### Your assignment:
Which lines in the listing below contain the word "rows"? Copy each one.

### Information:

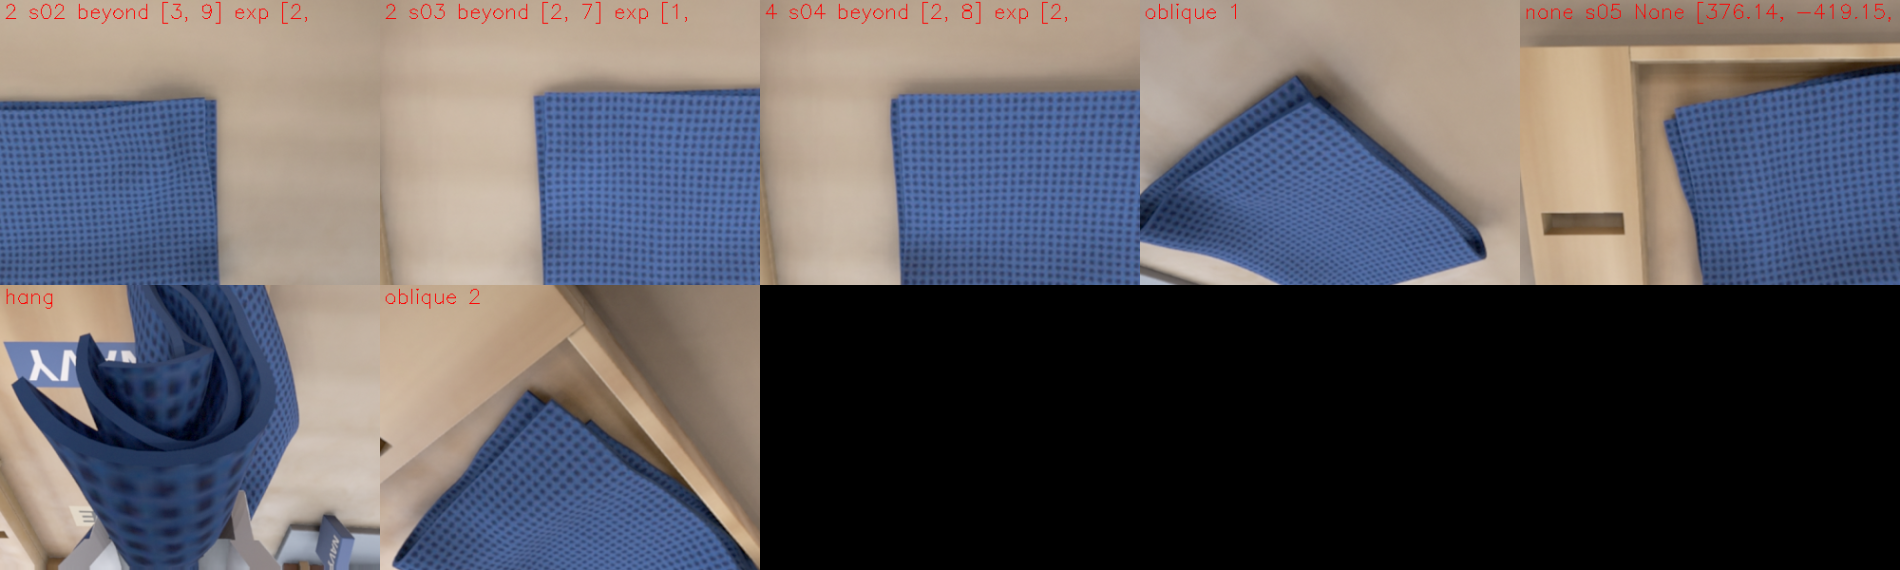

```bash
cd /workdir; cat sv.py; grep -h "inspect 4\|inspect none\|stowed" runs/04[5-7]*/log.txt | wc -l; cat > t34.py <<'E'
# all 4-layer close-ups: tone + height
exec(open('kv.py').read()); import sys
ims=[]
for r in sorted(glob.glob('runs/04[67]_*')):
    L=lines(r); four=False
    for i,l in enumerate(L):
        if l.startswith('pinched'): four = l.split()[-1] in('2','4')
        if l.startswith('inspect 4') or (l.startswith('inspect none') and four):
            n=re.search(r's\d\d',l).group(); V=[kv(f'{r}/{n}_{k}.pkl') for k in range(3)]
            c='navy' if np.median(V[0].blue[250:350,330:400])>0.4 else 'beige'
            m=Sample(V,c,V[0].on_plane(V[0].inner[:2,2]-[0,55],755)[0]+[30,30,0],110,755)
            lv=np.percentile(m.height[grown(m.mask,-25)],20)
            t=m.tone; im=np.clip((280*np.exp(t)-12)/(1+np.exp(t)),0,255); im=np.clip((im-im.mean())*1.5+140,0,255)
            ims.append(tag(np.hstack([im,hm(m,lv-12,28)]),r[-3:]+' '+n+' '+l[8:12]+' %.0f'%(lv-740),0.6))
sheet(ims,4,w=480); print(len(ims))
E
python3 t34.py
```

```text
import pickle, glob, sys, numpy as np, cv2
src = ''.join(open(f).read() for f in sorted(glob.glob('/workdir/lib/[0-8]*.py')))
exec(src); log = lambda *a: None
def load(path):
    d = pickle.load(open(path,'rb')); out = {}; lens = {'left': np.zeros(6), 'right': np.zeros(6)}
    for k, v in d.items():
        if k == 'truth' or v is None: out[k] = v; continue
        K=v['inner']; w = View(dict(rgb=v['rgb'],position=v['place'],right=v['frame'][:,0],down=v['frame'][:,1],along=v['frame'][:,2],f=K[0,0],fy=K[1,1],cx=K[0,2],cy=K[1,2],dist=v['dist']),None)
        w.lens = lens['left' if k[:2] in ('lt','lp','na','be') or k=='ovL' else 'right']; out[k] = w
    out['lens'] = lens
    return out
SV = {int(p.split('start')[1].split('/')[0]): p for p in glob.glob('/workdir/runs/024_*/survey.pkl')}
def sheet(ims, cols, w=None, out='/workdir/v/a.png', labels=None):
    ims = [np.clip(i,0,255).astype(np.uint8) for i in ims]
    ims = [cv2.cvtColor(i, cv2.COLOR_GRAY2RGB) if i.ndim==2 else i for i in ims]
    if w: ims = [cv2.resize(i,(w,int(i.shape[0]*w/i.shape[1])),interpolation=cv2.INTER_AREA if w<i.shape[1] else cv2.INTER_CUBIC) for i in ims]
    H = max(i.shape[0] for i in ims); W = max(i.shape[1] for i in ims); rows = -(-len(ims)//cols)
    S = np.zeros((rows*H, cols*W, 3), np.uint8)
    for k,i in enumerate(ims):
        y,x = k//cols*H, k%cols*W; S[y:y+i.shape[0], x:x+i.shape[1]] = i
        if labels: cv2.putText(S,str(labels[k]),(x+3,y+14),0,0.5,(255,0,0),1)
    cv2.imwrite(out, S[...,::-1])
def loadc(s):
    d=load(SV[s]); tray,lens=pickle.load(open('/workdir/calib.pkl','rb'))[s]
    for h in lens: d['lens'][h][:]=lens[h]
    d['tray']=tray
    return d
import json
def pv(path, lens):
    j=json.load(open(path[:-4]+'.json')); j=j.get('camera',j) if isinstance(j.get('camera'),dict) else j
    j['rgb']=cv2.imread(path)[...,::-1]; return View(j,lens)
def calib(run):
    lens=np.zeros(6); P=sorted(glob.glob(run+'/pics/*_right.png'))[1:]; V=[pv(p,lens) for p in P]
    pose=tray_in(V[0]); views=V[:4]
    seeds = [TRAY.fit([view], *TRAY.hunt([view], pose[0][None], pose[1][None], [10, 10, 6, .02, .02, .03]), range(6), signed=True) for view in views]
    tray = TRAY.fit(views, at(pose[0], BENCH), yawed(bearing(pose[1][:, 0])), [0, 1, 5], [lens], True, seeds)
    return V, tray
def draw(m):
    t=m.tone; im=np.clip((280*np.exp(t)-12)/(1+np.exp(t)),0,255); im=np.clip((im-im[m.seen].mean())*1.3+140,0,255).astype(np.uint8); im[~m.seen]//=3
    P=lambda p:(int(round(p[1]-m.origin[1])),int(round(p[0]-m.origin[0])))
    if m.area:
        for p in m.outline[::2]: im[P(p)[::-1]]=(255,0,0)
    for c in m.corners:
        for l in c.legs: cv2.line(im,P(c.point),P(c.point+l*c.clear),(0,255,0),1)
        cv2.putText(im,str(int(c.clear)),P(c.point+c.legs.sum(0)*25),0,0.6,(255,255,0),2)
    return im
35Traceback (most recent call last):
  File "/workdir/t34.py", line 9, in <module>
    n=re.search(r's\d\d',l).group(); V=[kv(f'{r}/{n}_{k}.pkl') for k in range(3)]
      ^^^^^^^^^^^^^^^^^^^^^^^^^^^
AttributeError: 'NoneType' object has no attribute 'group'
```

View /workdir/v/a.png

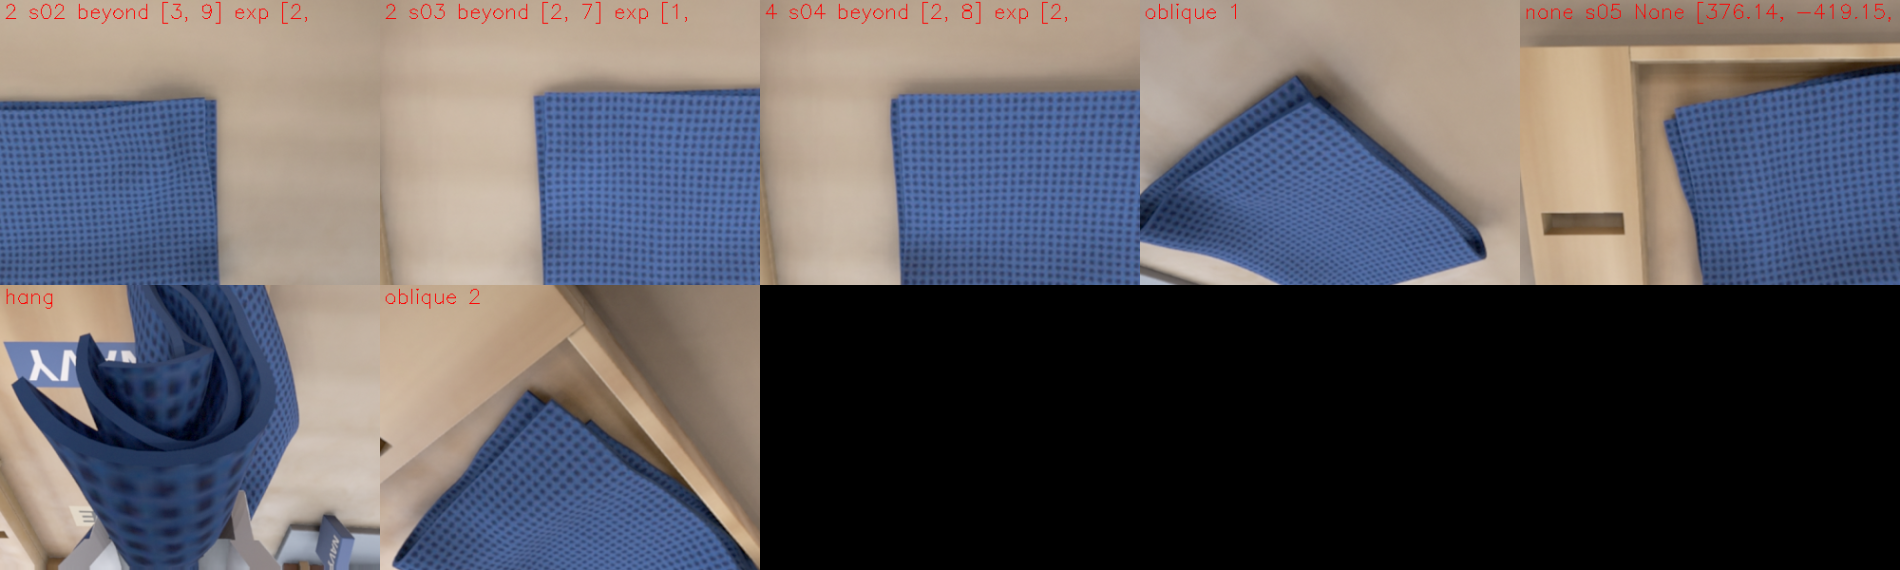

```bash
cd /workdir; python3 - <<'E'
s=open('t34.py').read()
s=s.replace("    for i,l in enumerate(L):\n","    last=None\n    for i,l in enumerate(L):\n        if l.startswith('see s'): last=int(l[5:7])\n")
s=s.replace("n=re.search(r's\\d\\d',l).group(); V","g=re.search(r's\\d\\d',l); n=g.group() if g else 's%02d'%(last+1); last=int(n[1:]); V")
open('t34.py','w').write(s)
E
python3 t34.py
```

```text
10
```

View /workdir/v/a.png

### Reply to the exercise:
    H = max(i.shape[0] for i in ims); W = max(i.shape[1] for i in ims); rows = -(-len(ims)//cols)
    S = np.zeros((rows*H, cols*W, 3), np.uint8)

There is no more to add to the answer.